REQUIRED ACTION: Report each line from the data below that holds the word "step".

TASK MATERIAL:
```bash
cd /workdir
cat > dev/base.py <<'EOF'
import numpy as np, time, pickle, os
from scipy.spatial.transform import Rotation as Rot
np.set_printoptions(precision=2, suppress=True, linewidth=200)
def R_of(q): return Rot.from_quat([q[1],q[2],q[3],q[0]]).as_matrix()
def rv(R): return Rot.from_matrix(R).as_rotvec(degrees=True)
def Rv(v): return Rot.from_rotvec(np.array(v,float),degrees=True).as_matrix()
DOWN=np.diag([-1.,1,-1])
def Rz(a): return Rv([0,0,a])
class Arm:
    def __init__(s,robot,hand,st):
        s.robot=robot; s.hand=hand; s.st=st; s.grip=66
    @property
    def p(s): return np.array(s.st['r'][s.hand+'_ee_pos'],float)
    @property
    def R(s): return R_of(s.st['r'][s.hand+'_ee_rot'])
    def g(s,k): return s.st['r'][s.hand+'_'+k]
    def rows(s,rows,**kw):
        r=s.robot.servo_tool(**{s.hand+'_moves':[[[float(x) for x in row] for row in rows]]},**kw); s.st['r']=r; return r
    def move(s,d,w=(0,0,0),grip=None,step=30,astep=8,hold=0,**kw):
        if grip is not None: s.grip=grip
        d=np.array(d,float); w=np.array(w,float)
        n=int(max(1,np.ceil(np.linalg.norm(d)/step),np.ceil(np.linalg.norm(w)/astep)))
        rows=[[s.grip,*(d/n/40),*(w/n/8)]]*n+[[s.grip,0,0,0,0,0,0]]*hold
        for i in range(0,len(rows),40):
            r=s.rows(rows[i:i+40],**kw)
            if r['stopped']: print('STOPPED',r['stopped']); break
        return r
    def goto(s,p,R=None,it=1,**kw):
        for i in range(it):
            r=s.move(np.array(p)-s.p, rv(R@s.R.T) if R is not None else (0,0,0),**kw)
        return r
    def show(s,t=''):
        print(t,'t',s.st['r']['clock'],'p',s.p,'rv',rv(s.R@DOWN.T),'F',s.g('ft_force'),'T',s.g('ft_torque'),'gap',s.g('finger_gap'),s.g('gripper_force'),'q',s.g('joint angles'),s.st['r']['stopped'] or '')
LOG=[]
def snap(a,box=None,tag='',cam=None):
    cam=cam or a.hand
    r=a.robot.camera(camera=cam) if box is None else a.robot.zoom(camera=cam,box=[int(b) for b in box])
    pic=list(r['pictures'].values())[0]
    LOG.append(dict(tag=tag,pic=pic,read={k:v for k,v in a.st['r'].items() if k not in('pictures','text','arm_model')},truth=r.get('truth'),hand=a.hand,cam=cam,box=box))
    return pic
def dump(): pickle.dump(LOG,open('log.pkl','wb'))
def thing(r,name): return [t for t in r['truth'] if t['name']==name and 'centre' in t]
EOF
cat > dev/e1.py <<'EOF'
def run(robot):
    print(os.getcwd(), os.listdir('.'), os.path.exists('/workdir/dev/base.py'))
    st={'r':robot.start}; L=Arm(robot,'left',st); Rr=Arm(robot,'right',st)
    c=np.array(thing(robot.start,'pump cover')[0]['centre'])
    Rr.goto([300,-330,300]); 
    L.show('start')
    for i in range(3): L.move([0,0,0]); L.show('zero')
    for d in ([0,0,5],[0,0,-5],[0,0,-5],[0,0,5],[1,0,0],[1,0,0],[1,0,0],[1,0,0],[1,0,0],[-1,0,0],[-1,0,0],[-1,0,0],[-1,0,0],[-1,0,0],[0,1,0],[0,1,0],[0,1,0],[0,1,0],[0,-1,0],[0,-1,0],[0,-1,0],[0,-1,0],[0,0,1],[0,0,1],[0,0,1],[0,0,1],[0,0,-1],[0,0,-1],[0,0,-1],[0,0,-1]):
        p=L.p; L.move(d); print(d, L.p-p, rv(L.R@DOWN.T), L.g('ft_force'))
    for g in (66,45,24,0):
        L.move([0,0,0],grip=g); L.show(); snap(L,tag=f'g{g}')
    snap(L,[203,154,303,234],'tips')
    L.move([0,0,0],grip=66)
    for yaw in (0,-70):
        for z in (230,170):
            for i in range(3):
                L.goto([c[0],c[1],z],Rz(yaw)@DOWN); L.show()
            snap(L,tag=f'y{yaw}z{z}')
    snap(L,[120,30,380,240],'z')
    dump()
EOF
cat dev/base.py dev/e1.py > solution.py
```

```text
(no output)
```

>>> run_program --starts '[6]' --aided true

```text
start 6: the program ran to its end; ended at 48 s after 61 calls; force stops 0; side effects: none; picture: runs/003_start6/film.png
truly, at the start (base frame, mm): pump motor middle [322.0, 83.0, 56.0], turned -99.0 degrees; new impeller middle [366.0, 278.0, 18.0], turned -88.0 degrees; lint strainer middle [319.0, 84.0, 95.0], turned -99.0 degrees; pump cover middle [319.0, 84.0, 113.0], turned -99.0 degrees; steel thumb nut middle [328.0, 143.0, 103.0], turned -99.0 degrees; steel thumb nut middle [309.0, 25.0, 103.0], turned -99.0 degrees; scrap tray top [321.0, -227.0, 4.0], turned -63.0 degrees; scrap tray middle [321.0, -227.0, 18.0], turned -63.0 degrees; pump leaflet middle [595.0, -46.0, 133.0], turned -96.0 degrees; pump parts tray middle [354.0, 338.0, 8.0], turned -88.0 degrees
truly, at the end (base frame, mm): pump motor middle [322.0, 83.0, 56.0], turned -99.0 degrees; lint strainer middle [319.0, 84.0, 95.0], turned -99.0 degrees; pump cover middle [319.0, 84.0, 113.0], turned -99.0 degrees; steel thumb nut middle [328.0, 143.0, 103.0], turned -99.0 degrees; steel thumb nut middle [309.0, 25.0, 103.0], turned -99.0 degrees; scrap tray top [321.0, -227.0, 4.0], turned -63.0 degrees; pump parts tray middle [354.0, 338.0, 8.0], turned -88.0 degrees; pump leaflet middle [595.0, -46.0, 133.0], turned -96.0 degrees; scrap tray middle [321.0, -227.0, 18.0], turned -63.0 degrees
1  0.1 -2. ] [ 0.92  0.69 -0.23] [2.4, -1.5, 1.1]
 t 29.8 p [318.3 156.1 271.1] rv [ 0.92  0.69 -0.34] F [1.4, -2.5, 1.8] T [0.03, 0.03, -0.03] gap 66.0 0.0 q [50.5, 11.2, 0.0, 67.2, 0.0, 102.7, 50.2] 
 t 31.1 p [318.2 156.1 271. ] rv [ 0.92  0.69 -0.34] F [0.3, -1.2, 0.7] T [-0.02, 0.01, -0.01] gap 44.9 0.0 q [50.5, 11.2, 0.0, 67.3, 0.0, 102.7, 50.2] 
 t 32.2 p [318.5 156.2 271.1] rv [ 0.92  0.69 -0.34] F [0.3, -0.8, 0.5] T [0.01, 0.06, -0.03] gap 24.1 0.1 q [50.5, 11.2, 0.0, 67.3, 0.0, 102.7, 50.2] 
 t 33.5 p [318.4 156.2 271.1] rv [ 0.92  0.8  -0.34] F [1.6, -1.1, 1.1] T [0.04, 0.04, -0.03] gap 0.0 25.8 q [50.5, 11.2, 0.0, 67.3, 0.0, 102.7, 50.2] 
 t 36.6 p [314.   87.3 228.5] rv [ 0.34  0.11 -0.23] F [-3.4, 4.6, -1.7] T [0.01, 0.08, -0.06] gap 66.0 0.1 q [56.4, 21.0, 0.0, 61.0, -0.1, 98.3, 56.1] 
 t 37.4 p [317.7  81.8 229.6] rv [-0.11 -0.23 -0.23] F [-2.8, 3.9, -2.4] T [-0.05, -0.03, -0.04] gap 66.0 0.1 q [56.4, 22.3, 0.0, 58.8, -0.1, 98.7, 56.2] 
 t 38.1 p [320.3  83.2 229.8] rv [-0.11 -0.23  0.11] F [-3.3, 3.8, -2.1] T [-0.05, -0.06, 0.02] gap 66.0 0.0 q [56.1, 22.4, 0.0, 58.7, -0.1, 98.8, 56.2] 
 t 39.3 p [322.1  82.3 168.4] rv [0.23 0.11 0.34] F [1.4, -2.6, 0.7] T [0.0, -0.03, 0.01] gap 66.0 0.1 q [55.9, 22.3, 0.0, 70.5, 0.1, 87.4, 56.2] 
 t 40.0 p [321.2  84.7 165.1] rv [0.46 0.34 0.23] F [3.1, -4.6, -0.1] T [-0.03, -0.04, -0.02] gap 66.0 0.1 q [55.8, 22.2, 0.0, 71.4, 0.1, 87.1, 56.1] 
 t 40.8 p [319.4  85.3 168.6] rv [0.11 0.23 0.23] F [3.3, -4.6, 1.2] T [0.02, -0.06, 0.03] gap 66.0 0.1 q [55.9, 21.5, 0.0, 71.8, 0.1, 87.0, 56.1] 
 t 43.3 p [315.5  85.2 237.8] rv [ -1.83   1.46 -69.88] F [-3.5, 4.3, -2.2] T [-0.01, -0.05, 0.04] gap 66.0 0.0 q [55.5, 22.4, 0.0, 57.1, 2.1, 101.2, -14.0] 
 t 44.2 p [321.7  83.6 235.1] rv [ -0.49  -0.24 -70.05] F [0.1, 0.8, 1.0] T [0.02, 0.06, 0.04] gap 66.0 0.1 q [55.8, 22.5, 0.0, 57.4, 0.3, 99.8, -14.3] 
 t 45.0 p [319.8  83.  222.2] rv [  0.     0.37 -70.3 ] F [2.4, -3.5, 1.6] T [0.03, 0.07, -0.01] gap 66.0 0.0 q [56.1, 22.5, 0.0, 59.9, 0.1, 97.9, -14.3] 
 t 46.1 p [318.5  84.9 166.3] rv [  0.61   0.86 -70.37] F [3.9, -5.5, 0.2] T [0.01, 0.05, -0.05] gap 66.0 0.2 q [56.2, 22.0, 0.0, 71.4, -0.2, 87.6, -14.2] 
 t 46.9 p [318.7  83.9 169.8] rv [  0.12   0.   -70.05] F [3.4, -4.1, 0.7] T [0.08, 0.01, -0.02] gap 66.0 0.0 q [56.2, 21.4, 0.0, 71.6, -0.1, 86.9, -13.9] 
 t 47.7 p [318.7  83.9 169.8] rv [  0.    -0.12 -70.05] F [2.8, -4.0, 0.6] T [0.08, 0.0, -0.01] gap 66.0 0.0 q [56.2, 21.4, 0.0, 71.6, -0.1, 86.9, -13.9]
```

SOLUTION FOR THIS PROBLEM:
    def move(s,d,w=(0,0,0),grip=None,step=30,astep=8,hold=0,**kw):
        n=int(max(1,np.ceil(np.linalg.norm(d)/step),np.ceil(np.linalg.norm(w)/astep)))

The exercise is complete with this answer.